I also have fourth graders who can't write their first and last names. It's really scary to think a kid can get to fourth grade without anyone raising an alarm about their inability to write their full name. I've been teaching high school English for only seven years now, and the post-COVID lockdown emotional landscape is rough. Students are using AI to think for them, write for them, and summarize any readings for them that are longer than a paragraph.

We've put technology in every classroom, but kids don't understand how to use it. Now, isn't that interesting? Doesn't that seem to fly in the face of, oh, the kids love the tech. They love a device that has no literal inputs and they can thwack on it like a vending machine, but they don't understand the technology of it. It's the same thing I've worried about with. With the parents. I was the one setting and programming the VCR and doing all the tech stuff back in the house.

They jumped over 25 years of tech to now have 21st century Star Trek devices in their hands. So I would argue, again, a lot of this is a bit of equal blame to share on both sides, the adults and the kids. I just retired after spending decades teaching an intro course at the university. The reason? Cheating is the norm and accepted. Critical thinking is out the door and the use of chat GPT is the only way students answer questions or write something.

Kids can't tie their shoes anymore, not even the fifth graders. More and more we're seeing kids lacking basic skills and teachers having to teach a class of 25 plus kids all at different levels. There's no way to do that well and the kids just move on to the next grade even though they're far from ready. It's effed.

I retired last year because the battle was bigger than me kids refused to think for themselves and parents expected me to give grades for ai work i guess what bothered me most was that they had no desire to learn and they had no shame for being, unlearned so there were only 25 comments at first now there's 35 more which is how much james, oh oh god don't put me on the spot um uh wait let me get my digital calculator uh 20 yeah or Just ask the browser. I know, I know. Low battery.

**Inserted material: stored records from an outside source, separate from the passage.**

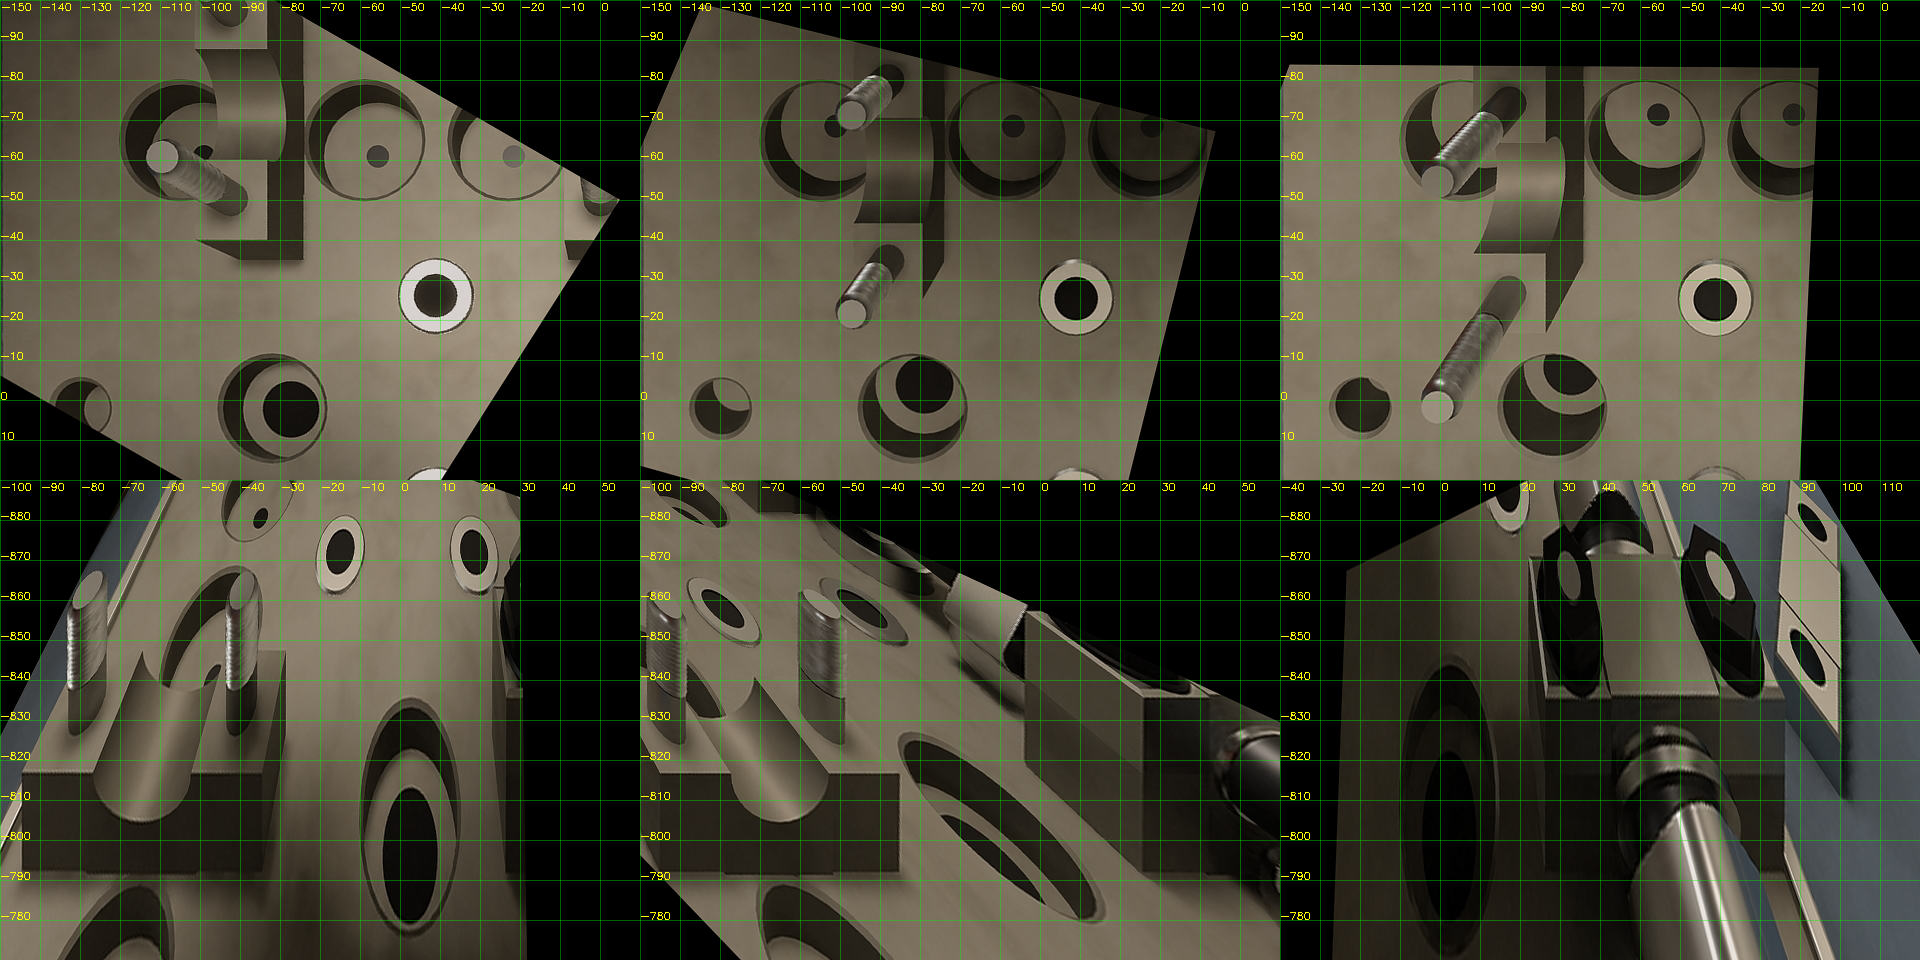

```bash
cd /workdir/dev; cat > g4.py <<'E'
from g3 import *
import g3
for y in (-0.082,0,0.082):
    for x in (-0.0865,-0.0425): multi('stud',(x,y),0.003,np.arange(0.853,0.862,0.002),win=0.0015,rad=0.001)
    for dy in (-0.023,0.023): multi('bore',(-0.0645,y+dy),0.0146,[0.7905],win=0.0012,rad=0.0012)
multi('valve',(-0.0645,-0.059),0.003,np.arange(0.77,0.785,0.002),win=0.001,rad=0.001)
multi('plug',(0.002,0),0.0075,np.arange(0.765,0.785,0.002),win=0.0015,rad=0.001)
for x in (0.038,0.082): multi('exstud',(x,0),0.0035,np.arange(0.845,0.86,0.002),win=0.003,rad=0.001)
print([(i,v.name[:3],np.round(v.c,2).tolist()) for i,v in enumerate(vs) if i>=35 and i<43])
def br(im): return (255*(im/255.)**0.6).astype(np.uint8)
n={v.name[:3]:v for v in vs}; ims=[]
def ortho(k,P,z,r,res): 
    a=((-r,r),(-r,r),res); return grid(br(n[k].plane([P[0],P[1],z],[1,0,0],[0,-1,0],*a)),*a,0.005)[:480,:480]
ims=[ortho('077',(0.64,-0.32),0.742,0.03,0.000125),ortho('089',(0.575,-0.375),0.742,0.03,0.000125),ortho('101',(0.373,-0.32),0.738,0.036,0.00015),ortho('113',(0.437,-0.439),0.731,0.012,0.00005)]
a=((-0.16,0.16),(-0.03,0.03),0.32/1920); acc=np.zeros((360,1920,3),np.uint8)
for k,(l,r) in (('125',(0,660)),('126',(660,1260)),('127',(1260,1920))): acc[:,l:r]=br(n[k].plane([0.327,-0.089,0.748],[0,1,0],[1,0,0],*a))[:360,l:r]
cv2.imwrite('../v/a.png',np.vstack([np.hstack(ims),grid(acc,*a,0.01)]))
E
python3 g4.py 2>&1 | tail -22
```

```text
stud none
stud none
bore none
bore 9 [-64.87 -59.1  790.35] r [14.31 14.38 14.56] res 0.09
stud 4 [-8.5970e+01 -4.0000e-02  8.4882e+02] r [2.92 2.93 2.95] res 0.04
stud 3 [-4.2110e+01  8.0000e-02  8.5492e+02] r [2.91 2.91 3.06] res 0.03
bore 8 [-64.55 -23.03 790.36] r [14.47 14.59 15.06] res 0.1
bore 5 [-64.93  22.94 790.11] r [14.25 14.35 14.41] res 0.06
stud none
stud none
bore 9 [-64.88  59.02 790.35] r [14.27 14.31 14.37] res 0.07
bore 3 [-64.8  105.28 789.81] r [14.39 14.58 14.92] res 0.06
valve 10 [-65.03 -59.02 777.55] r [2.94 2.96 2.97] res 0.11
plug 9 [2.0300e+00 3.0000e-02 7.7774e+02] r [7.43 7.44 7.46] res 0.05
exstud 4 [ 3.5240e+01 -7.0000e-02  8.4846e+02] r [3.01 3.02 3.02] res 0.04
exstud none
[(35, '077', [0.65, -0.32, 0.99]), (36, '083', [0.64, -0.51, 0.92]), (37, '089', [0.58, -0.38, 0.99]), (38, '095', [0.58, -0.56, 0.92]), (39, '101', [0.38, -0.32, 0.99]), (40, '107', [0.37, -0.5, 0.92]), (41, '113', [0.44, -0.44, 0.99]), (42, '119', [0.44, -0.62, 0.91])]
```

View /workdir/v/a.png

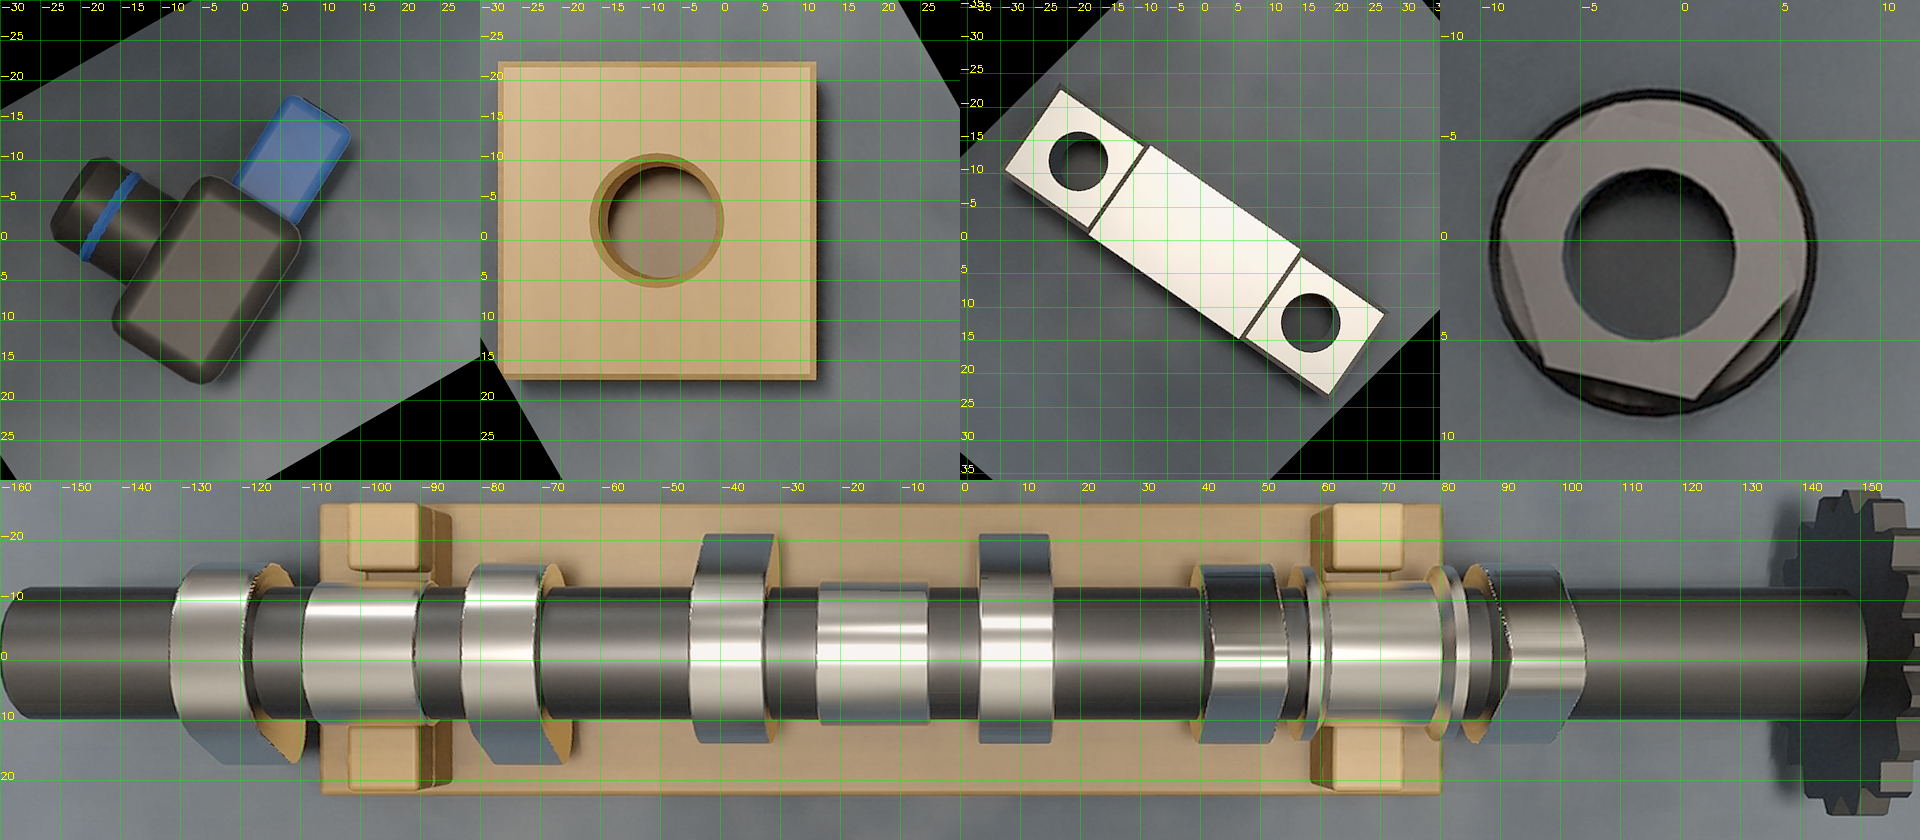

Yeah, yeah. Okay, so you say that there's blame to go around, and I agree on that point, but I don't put the blame on the kids. Human beings are not fundamentally stupider or lazier than they have ever been throughout all of human history. And maybe they've always been stupid and lazy to some extent, but anyway, it's not that human beings are fundamentally genetically changing

at the genomic level, at least not quite yet. But, Um, yes, there is blame for what is happening with the degradation of basic life skills. And let's approach it from this way. People have heard, I hope people have heard of the Flynn effect, which is this long documented phenomenon of standardized IQ scores tending to go up generate decade after decade after decade after decade in an unbroken chain. It's, it's people are getting smarter. Well, I guess that's one possible explanation for that.

But then we have the reverse Flynn effect, which has kicked in arguably in the developed world since the 1990s as the standardized IQ scores start leveling off and even declining. So what is going on? People were getting smarter and smarter every decade, and now suddenly they're getting dumber and dumber every decade. No, we can take this if you want it from the hoity-toity science types.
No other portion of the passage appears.